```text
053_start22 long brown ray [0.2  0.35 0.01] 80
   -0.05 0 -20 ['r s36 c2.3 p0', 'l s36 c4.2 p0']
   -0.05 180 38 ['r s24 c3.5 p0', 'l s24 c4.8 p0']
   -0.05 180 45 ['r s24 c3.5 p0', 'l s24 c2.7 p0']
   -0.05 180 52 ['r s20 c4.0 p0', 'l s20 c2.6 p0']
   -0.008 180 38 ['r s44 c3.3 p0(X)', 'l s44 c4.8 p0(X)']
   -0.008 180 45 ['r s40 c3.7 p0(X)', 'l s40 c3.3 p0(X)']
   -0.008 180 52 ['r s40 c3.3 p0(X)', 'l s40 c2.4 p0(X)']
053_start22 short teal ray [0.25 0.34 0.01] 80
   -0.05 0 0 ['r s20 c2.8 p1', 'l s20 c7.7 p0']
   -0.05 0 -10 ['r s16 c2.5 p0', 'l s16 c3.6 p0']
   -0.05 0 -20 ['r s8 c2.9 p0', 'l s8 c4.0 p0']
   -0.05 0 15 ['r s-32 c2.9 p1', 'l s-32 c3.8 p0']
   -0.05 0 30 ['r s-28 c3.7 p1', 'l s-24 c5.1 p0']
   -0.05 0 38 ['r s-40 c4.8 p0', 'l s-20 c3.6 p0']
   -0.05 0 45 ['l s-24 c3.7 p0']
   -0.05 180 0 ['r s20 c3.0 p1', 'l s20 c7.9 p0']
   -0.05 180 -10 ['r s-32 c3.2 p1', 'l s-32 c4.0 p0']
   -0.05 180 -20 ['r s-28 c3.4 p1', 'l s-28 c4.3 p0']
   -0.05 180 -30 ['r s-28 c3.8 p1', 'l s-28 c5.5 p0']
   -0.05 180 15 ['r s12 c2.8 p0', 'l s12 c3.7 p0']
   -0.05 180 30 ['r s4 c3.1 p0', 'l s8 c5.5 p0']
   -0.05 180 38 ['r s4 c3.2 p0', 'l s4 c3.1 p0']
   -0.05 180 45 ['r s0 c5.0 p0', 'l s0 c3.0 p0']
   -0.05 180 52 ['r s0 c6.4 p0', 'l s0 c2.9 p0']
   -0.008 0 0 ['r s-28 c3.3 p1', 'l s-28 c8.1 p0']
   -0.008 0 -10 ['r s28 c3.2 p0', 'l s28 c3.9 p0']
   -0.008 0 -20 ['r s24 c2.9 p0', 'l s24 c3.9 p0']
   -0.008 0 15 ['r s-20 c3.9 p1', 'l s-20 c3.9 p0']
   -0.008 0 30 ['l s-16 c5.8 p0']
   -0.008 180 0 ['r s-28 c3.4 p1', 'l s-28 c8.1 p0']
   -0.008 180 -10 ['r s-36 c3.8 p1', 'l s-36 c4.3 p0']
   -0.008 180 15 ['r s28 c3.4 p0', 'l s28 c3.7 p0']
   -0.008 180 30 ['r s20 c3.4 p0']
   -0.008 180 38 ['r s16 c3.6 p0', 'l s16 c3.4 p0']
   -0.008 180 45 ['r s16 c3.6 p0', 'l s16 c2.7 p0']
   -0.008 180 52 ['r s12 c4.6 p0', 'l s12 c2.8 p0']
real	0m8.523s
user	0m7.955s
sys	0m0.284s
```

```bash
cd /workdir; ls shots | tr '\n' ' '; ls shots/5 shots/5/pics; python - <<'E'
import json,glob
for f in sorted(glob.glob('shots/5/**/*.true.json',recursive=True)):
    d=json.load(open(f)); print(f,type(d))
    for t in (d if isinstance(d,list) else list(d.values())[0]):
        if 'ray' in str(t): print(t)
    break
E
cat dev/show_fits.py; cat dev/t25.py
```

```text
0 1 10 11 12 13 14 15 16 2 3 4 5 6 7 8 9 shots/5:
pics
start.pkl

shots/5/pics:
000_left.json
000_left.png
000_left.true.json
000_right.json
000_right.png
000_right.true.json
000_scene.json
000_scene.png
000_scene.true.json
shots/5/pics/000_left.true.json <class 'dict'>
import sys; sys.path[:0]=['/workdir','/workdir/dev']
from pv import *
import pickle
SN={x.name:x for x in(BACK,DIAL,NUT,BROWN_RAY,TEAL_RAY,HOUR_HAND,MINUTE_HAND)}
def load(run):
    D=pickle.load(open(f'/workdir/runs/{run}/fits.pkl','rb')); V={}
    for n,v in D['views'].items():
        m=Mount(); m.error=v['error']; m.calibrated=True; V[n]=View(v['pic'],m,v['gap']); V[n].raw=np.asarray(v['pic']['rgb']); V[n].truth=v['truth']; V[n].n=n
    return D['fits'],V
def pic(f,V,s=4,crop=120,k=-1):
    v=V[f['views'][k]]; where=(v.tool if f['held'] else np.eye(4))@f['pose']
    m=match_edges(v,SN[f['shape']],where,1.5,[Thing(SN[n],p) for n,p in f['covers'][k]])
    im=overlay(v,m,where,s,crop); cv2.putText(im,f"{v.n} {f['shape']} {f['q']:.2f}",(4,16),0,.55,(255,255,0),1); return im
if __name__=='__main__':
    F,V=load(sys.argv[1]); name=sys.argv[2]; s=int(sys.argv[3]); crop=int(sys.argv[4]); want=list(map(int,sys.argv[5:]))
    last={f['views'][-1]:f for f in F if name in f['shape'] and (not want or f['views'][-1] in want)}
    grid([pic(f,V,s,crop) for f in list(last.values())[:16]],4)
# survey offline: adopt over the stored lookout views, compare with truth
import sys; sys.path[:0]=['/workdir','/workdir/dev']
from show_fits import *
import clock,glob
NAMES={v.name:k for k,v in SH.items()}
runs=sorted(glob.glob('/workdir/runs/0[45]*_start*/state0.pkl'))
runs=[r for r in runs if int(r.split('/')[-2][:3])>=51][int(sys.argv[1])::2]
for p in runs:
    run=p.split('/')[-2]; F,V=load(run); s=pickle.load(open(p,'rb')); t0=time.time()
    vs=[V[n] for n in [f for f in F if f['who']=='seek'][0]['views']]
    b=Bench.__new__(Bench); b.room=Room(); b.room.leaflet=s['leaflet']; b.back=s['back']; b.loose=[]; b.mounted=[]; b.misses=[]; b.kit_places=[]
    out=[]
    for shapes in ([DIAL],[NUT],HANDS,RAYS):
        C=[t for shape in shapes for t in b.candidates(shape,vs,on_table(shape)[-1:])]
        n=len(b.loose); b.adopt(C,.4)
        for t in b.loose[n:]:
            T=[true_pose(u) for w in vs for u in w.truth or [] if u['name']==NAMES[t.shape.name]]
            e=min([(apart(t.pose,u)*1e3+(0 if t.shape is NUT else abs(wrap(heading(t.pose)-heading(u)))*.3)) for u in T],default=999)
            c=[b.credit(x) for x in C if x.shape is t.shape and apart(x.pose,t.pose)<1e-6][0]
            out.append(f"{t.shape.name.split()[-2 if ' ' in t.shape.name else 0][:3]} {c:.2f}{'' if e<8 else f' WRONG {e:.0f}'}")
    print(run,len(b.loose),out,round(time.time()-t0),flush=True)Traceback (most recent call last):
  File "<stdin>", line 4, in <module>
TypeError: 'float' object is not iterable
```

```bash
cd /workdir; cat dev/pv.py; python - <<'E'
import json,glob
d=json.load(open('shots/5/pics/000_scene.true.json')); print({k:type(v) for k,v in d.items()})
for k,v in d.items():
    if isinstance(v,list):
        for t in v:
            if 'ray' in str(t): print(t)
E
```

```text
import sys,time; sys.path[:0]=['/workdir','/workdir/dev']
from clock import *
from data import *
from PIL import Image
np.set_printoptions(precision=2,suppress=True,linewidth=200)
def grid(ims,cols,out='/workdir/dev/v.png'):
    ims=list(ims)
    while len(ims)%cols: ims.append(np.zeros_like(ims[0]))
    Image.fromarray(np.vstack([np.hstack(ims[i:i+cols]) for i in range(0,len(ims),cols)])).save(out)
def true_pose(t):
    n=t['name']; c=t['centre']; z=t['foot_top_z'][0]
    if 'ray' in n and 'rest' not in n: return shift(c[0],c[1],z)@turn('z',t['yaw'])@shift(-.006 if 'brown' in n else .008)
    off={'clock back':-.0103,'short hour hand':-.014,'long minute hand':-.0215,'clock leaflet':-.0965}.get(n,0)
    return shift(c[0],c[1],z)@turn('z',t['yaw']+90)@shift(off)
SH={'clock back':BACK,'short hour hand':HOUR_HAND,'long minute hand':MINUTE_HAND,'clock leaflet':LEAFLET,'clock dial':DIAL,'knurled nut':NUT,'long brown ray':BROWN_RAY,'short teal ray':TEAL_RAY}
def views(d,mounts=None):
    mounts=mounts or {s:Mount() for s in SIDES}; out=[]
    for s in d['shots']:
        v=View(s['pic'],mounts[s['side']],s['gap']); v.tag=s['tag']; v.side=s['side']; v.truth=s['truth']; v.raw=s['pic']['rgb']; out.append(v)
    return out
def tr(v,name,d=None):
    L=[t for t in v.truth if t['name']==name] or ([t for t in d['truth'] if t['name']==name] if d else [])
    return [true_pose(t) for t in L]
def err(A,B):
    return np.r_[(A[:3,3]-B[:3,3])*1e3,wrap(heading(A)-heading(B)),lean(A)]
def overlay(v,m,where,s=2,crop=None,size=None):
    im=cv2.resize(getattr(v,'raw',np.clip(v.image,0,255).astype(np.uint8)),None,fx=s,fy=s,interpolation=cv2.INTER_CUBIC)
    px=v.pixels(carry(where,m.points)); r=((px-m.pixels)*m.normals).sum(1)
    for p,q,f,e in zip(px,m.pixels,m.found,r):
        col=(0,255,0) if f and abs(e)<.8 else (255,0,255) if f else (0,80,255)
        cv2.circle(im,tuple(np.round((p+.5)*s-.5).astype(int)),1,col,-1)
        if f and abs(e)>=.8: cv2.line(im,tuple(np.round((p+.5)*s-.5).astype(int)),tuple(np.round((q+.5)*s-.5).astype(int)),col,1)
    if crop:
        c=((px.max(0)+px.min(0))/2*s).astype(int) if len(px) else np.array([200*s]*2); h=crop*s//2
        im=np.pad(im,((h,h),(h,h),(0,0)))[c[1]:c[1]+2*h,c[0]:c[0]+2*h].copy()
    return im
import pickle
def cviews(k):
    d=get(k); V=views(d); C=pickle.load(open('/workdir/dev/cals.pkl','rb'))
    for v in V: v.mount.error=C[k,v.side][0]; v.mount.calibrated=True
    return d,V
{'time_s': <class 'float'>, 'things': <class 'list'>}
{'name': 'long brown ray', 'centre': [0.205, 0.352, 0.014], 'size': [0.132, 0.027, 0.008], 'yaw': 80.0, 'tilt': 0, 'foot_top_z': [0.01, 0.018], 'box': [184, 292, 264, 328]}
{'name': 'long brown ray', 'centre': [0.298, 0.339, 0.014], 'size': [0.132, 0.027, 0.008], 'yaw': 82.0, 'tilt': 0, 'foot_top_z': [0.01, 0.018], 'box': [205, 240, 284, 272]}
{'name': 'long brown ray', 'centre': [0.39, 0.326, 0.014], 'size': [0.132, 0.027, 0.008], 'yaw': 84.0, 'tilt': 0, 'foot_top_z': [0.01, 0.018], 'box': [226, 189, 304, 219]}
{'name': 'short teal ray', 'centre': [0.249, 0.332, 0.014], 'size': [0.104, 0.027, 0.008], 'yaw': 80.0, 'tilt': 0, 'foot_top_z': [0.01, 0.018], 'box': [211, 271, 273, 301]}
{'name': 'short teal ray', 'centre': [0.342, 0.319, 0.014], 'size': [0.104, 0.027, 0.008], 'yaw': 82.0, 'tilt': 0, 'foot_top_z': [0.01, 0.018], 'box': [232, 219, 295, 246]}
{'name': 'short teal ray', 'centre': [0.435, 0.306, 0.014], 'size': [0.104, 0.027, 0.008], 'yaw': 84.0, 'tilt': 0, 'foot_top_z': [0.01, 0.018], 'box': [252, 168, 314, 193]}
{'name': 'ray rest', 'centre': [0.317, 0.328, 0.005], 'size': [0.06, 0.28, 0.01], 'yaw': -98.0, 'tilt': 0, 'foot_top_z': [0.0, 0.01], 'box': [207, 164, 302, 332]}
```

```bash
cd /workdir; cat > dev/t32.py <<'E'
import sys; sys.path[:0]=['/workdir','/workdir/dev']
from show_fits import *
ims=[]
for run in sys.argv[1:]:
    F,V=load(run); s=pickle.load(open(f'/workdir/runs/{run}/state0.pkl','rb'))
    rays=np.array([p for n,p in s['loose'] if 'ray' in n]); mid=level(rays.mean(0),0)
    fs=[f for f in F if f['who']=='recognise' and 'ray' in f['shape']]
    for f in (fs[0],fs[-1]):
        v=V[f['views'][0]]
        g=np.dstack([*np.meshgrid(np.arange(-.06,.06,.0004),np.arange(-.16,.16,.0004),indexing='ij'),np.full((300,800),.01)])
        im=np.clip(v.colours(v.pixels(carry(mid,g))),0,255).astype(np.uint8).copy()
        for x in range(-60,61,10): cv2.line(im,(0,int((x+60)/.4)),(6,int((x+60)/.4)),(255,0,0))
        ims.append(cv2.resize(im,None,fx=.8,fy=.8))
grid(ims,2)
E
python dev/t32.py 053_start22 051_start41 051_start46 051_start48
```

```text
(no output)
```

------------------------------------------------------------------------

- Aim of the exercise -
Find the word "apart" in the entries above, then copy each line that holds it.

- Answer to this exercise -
            e=min([(apart(t.pose,u)*1e3+(0 if t.shape is NUT else abs(wrap(heading(t.pose)-heading(u)))*.3)) for u in T],default=999)
            c=[b.credit(x) for x in C if x.shape is t.shape and apart(x.pose,t.pose)<1e-6][0]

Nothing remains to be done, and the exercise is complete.